Your company can make x-hundred grade A tires and y-hundred grade B tires a day, where 0≤x≤4 and y= (40-10x)/(5-x). The profit on each grade A tire is twice the profit on each grade B tire. Assuming all tires sell, what are the most profitable numbers of tire to make?

Profit = 2(x) + 1(40-10x)/(5-x)

= 2x + (40-10x)/(5-x)
= (2x^2 - 40)/(x-5)
d(profit)/dx = [(x-5)(4x) - (2x^2 - 40)(1) ]/(x-5)^2
= 0 for a max of profit

4x^2 - 20x - 2x^2 + 40 = 0

x^2 - 10x + 20 = 0
x = 5 ± √5
= appr 7.24 or appr 2.76
but x must be between 0 and 4, so x = 2.76
where x is in hundreds

so for a max profit they should make 276 A tires
and 552 B tires

check my arithmetic,

(3,0),(-2,6),(1,5),(3,6)

A tyre company can produce x hundreds of grade A tyres and y hundreds of grade B tyres, where and . The profit obtained by selling grades A tyres is twice that of grade B tyres. Find the number of grade A and grade B tyres produced so that the profit is maximum.

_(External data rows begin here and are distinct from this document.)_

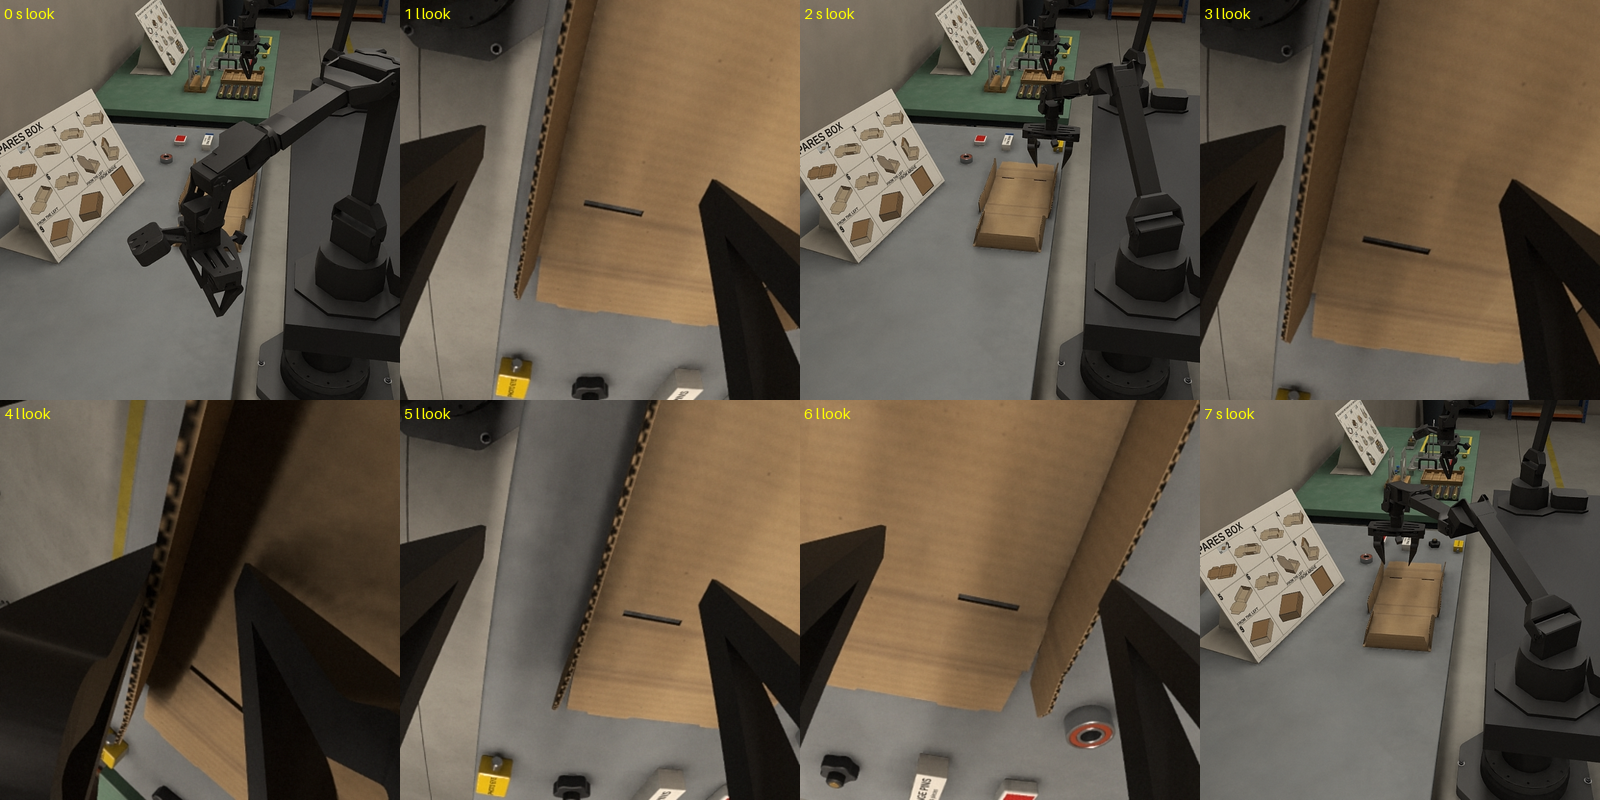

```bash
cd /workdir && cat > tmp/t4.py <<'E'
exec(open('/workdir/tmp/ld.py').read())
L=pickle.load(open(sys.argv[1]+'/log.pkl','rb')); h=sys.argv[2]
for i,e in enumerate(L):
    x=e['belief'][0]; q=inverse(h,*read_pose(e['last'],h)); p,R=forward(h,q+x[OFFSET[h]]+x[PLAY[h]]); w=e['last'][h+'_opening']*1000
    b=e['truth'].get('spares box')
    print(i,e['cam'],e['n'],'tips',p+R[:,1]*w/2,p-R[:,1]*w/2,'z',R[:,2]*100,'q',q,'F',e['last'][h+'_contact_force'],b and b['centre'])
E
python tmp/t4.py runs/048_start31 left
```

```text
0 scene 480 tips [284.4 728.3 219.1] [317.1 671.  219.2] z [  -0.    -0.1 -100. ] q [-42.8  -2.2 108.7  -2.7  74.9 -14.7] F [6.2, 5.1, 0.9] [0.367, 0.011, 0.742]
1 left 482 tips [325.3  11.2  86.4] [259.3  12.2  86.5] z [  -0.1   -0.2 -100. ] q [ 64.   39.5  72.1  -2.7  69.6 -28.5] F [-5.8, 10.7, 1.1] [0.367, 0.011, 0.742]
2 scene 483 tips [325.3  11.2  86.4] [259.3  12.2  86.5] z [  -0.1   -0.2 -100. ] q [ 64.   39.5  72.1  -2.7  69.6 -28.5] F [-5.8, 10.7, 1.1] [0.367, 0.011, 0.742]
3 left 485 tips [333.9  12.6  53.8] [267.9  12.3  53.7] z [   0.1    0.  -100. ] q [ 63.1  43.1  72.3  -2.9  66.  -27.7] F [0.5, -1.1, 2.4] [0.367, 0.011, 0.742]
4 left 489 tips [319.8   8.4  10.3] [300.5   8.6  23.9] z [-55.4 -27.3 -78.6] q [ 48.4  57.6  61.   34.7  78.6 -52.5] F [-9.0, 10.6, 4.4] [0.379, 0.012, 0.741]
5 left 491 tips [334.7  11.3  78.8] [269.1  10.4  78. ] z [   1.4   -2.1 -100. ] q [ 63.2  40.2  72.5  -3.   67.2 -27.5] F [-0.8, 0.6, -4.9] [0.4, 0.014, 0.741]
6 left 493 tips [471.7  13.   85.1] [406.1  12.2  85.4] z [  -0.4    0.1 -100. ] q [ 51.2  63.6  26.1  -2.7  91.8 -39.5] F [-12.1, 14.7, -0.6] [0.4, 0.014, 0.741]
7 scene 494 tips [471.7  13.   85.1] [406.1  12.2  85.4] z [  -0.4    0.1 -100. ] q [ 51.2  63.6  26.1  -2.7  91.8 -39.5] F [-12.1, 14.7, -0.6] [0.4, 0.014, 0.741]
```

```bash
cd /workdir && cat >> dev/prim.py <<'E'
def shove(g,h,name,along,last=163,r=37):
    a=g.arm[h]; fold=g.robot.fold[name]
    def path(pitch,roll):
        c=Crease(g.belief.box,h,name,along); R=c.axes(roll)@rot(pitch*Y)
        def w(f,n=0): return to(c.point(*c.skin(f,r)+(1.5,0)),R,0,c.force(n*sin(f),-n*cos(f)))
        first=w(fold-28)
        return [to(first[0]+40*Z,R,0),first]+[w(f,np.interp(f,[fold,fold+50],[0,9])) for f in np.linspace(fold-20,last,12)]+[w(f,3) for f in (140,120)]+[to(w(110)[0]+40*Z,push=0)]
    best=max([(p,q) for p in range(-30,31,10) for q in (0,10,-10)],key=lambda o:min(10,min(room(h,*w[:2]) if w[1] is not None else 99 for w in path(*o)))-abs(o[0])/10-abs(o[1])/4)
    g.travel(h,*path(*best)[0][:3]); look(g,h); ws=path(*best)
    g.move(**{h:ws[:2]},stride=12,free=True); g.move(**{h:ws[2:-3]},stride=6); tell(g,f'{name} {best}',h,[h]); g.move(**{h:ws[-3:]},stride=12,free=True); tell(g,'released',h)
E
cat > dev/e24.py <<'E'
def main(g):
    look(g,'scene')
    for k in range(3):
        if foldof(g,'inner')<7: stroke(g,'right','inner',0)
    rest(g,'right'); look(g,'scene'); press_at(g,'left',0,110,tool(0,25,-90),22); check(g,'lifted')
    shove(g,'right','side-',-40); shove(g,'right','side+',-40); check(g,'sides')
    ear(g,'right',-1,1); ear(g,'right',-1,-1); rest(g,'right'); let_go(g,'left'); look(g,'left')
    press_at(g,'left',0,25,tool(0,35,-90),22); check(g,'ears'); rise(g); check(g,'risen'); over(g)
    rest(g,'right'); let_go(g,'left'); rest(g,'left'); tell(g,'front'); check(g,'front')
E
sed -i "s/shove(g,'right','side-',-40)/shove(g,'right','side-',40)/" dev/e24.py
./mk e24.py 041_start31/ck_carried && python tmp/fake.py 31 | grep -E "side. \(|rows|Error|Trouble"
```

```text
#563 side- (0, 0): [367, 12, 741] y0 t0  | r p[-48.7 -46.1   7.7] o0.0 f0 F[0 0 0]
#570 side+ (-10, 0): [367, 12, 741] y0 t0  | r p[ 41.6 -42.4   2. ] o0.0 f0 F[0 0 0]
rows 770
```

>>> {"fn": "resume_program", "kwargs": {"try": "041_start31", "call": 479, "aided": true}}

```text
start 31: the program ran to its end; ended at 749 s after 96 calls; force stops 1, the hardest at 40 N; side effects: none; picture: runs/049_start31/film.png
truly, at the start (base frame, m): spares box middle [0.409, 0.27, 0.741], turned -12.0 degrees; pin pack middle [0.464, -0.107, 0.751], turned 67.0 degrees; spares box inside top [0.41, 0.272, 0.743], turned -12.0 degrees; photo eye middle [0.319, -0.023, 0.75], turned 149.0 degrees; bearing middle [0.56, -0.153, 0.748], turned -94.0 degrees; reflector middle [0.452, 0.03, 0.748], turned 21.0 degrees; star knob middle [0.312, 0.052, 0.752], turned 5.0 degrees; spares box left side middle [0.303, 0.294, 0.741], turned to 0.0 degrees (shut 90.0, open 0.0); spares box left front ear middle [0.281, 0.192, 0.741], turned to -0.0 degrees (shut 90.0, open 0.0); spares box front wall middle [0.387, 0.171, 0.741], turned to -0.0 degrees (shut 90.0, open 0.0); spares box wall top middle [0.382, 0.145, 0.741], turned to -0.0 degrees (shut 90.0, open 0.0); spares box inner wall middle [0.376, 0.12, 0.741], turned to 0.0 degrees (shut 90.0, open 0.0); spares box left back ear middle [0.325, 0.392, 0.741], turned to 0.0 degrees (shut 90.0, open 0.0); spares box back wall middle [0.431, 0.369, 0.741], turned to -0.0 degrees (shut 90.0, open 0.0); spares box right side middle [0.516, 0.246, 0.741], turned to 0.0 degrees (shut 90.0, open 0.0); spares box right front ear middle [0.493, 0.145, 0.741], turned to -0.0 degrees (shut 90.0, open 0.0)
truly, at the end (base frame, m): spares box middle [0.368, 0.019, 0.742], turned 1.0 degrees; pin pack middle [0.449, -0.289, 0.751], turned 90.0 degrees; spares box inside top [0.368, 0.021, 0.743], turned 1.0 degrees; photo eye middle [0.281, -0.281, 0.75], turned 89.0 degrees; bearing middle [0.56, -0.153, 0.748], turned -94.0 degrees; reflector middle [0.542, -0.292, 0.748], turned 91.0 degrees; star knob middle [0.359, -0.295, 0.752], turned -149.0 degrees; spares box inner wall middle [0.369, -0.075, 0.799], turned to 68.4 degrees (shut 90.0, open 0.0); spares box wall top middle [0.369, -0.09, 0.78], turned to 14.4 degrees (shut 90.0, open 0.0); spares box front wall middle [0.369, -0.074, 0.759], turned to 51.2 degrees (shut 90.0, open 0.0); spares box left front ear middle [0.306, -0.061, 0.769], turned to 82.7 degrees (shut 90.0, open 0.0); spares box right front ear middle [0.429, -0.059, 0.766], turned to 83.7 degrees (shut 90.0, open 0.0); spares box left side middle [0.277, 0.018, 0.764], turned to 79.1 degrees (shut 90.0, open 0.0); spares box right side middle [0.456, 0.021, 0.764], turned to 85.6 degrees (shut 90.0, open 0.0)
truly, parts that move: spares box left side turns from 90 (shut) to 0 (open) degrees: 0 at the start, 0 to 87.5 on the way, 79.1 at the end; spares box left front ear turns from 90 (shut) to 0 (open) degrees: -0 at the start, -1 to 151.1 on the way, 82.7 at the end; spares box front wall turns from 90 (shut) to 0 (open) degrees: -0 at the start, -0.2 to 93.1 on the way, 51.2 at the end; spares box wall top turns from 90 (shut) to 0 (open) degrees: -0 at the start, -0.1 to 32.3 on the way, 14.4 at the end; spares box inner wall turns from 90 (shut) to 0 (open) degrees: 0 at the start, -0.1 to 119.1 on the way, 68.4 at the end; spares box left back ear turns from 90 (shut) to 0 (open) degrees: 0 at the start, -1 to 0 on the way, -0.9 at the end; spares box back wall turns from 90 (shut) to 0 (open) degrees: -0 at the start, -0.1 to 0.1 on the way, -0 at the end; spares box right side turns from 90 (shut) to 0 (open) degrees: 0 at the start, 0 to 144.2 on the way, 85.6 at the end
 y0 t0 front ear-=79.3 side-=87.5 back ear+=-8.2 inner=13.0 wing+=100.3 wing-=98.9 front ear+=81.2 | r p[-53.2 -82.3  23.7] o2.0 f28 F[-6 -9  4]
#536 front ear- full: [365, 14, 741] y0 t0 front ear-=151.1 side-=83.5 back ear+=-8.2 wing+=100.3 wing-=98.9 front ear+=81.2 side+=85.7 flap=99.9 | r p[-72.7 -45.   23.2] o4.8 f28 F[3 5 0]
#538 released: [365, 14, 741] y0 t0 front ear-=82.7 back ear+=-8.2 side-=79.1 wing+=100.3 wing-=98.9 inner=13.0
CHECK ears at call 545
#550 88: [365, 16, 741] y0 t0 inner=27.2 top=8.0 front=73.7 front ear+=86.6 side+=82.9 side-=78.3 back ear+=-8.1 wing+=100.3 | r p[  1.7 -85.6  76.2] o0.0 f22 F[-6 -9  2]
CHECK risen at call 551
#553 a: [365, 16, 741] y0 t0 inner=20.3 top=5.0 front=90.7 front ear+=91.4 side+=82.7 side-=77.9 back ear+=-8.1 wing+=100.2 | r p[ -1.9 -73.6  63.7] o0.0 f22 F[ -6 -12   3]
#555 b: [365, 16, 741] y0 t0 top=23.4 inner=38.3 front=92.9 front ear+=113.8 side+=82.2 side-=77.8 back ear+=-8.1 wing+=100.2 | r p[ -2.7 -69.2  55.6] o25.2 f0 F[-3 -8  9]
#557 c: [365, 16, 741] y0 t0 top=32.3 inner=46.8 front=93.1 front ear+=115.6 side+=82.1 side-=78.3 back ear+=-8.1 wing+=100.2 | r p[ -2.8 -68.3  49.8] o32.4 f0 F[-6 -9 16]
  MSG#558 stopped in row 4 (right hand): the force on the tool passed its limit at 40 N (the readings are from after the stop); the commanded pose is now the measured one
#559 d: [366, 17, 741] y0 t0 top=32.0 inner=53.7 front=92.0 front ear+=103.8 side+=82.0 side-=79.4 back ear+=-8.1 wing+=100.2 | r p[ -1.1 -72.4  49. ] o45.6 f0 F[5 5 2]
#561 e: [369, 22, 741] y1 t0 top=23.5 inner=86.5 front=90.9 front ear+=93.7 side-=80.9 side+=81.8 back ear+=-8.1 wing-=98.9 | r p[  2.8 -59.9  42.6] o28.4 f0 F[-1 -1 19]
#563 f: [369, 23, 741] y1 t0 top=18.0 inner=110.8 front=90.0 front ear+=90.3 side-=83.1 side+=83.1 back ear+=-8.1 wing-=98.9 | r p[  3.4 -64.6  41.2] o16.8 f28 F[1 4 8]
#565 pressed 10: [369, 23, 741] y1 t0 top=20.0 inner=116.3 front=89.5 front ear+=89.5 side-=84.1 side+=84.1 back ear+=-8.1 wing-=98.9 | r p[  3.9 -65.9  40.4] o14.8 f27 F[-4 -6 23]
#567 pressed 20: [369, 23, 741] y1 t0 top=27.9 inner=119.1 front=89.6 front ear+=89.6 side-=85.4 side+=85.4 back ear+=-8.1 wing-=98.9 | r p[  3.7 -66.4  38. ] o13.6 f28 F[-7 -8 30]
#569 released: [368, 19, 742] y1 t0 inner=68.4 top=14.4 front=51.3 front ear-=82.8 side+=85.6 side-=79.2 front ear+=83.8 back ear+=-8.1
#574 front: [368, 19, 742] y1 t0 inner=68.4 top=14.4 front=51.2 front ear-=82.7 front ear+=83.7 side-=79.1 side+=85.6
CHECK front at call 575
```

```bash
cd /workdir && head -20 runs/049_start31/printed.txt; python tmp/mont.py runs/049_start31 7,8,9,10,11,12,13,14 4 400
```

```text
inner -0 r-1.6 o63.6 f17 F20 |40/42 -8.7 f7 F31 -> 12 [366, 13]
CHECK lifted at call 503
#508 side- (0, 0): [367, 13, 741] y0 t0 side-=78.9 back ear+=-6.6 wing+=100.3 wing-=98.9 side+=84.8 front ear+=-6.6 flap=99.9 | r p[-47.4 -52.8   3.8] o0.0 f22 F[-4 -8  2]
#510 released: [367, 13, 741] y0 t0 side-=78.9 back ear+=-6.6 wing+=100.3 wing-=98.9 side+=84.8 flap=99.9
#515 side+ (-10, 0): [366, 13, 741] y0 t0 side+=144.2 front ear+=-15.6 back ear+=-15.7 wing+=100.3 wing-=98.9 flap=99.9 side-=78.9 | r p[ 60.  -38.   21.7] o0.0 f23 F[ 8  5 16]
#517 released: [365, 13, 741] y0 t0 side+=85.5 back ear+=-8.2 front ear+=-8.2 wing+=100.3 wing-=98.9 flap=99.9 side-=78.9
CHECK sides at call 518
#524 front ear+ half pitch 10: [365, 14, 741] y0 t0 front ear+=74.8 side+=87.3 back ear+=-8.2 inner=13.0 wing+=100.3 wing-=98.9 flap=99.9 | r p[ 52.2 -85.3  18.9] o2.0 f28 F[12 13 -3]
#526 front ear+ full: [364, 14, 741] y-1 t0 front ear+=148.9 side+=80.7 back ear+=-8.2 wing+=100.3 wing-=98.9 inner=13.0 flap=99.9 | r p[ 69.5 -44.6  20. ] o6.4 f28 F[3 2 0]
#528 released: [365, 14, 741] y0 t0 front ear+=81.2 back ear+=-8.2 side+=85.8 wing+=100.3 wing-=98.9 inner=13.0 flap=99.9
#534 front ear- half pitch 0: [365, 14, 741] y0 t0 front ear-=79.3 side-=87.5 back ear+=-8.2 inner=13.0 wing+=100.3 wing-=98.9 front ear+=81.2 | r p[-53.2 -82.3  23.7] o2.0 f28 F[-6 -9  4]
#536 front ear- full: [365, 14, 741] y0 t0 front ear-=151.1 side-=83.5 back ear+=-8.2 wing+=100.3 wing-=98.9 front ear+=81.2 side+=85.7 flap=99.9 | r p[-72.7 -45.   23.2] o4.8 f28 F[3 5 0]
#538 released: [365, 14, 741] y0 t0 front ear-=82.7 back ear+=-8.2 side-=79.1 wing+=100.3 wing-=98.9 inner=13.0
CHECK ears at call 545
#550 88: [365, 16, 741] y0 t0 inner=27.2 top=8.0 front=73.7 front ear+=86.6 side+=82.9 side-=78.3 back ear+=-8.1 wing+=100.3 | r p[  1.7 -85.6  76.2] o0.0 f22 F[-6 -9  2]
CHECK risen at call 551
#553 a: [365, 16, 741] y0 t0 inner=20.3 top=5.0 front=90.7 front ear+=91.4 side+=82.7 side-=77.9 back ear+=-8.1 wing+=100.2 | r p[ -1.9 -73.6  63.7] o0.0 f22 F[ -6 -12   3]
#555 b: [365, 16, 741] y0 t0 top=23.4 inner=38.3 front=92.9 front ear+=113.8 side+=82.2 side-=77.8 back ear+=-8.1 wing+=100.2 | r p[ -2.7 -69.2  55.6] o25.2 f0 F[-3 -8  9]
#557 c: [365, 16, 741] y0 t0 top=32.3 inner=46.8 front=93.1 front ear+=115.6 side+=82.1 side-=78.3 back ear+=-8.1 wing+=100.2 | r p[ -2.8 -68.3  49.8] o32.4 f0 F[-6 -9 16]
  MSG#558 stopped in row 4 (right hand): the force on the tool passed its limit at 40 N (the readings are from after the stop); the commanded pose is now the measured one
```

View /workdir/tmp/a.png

Well, if we're talking about tire profitability, it's time to put on my clown shoes and analyze the situation!

Let's start by expressing the profit for grade A tires as P(A) and the profit for grade B tires as P(B). Since the profit on each grade A tire is twice the profit on each grade B tire, we can say that P(A) = 2P(B).

Now, let's determine the equations for the number of tires produced. We have x-hundred grade A tires and y-hundred grade B tires. Since we know that 0≤x≤4, let's plug that into the equation for y: y = (40-10x)/(5-x).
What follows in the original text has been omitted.